UD Salamanca (Salamanca, Spain)
The club were originally founded by Irish students in 1907 although they now claim their official year of foundation to be 1923. Not much is known about their Irish links but they set a trend that few Irish men would follow. Patrick O’Connell became manager of Racing Santander in 1922 and in recent times Kevin Moran (joined Sporting Gijon in 1988), Ian Harte (joined Levante in 2004) and Steve Finnan (joined Espanyol in 2008) have ventured to Spain in search of glory.

Velez Sarsfield (Buenos Aires, Argentina)
Velez Sarsfield are based in the Liniers neighbourhood of western Buenos Aires. The club was founded in 1910 and boast a rich and successful history, having won 7 titles to date, their most recent been in 2009. The club are named after Dalmacio Velez Sarsfield who was an Argentine Lawyer and politician of Irish descent. He wrote the Argentine civil code of 1869, which founded civil law within the country. 

Club Deportivo O’Higgins (Rancagua, Chile)

The Chilean club was founded in 1955 and were named after Bernardo O’Higgins, who was a South American independence leader, who helped free the country from Spanish rule. The club boast a tri colour as their crest in recognition of O`Higgins who was born in Chillàn to an Irish Father. His father was Ambrosio O’Higgins, a Spanish officer who was born in Ballynary, County Sligo.  Bernardo never met his father who was governor of Chile from 1788 until 1796 when he became the Viceroy of Peru.

St Patrick FC (Zabbar, Malta)

Originally known as Zabbar United from 1935, the club opted to change their name to St Patrick Fc.  This was in order to associate themselves with independence seekers, who sought to break free from the English hold over the country.  The club who currently play in the top flight of Maltese football boast a shamrock on their crest; this is an indirect link to Ireland.

Floriana FC (Floriana, Malta)
Floriana were founded in 1894 and are nicknamed The Irish, as they wear green and white.

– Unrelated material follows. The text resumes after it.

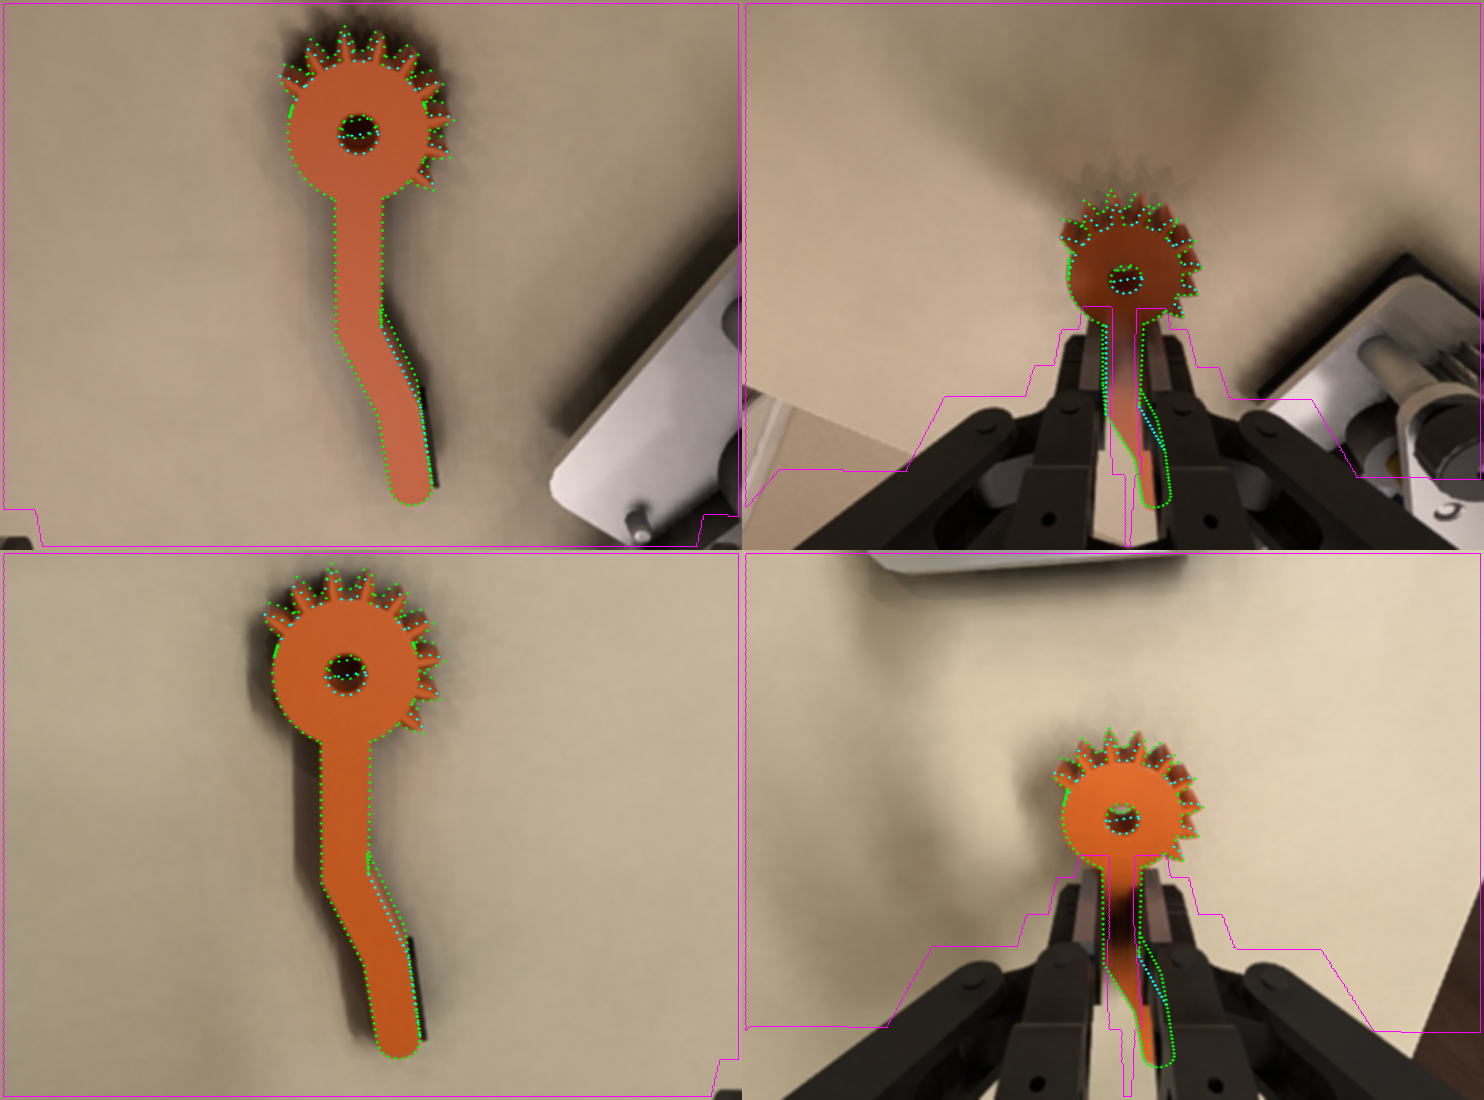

These colours were adopted in 1905 as at that time the Royal Dublin Fusiliers were stationed in the city. The regiment played Floriana three times that year in friendlies and they swapped shirts. The officials of the Fusiliers expressed their wish to see Floriana wear their colours and this is how it came into force.
The club were recently managed by former Bohemians and Shamrock Rovers manager Roddy Collins. They also boast a link with Shamrock Rovers.  
 

Montreal Impact (Montreal, Canada)
The club was originally known as Montreal Supra from 1988-1992 before it went out of business. The impact club was founded in 1993 to give Montreal a football team they so dearly craved.
The original club, Montreal Supra, were founded by the Montreal Hibernian society. The club itself emerged from the shadows of an older club, Montreal Hibernians, and the Irish population in the city had been strong for over a century.  The club also boasted top GAA and rugby teams.

Panathinaikos (Athens, Greece)
The club was founded in 1908 but while they boast a shamrock as their crest and wear a green jersey, they have no real Irish connection.

Guillermo Brown (Argentina)
Guillermo or William Brown was born in Foxford, County Mayo in 1777.He is regarded as a national hero in Argentina for helping win victories in the Argentine war of independence and he is also known as the father of the Argentine navy.  Four clubs exist in his honour. Club Atletico Almirante Brown was founded in 1917 in the town of Arrecifes. They compete in the Liga de futbol de Arrecifes.

Club Almirante Brown de Isidro Casanova were founded in 1922 in Isidro Casanova. They play in the Primera B Metropolitana. Brown Athletic Club were founded in Adroguè in 1945 as a multi sports club. They have never played in the Primera division.  Club Social Y Guillermo Brown or Guillermo Brown for short is a football team from Puerto Madryn in Chubut. Also founded in 1945, they play in the third tier of the Argentine league.